What We Know And Don’t Know About The Bridge

There is a lot that we know, but probably more that we don’t know about what is going on relative to the reconstruction of the Chautauqua Lake Bridge.

We do know now (thanks to reporting in this newspaper) that the DOT is reevaluating the methods for removing existing concrete on the bridge. Their original intent was to put traffic on the north side of the bridge (old westbound lanes) and remove and then replace all of the concrete decking on the southside…the old eastbound lanes.

However, apparently some engineers intervened and determined that doing this could cause “imbalance” in the structure itself and invite the chance of a bridge collapse. Why this issue wasn’t addressed earlier is one of the things we don’t know.

However, from recent observation, it seems that the concrete removal process has been changed. It looks like they are now removing concrete from only the closest-to-shore sections on both sides of the lake, and are pouring some concrete…at least there are ready-mix concrete trucks now being seen on both sides of the bridge.

It is possible (though admittedly an “educated guess”) that some of this recent change in decision-making could be caused by how the original bridge was built. As I recall, from having been around then, the bridge is actually supported by huge “friction piles” that have been driven into the bed of the lake. They are not sitting on bedrock, but are made to safely support the bridge because of their driven depth.

What I also recall is that the tops of these “piles” are below the water level of the lake, and that what you see now as the bridge’s main pillars actually sit on a concrete saddle straddling these piles. (My recollection is that these piles were cut-off below the surface as part of the 3-year delay in construction related to an environmental lawsuit.) Actually, what we see now above the waterline is an improvement in bridge design, at least from an aesthetic/architectural perspective.

Also, as I remember it, the bridge deck was built from both sides toward the middle.
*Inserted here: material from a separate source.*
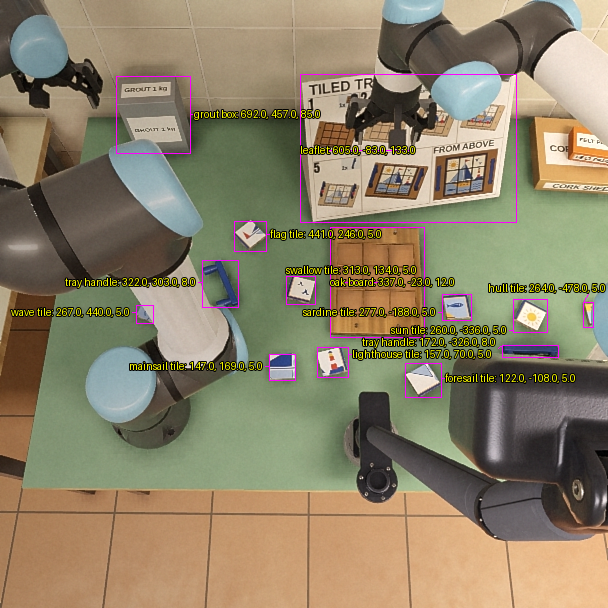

Perhaps, in order to maintain balance, that is the way it may need to be removed and replaced in this reconstruction project.

In any event, it makes sense that taking the “balance” of the bridge into consideration is a good decision by the DOT. No one wants an unstable bridge.

All of this has reinforced in my own thinking that because of these added delays – the DOT should look again at building a “Chautauqua Lake Crossing/Connection Path” for bikers and pedestrians and doing it, perhaps, on both sides of the bridge as they reconstruct it. Though such structures usually are not as heavy as those carrying cars and trucks, perhaps having them on both sides could also help with the “balance” issue. (The bikeways/walkways that I have seen in Florida are on both sides of the highway.)

Whatever the chosen design, such “Shared Use Pathways” have been built on other Interstate Highways, including on one over the Hudson River, so why not here?

As to ongoing activities at the bridge, we would all benefit if the DOT were to communicate with us on a regular basis. This would reduce the need to be guessing about things, including when and where traffic delays may occur. For example, a friend told me that recently there was a tremendous back-up when an over-width truck tried to cross the now-restricted lanes at the bridge and had to be stopped and turned around…how did this happen?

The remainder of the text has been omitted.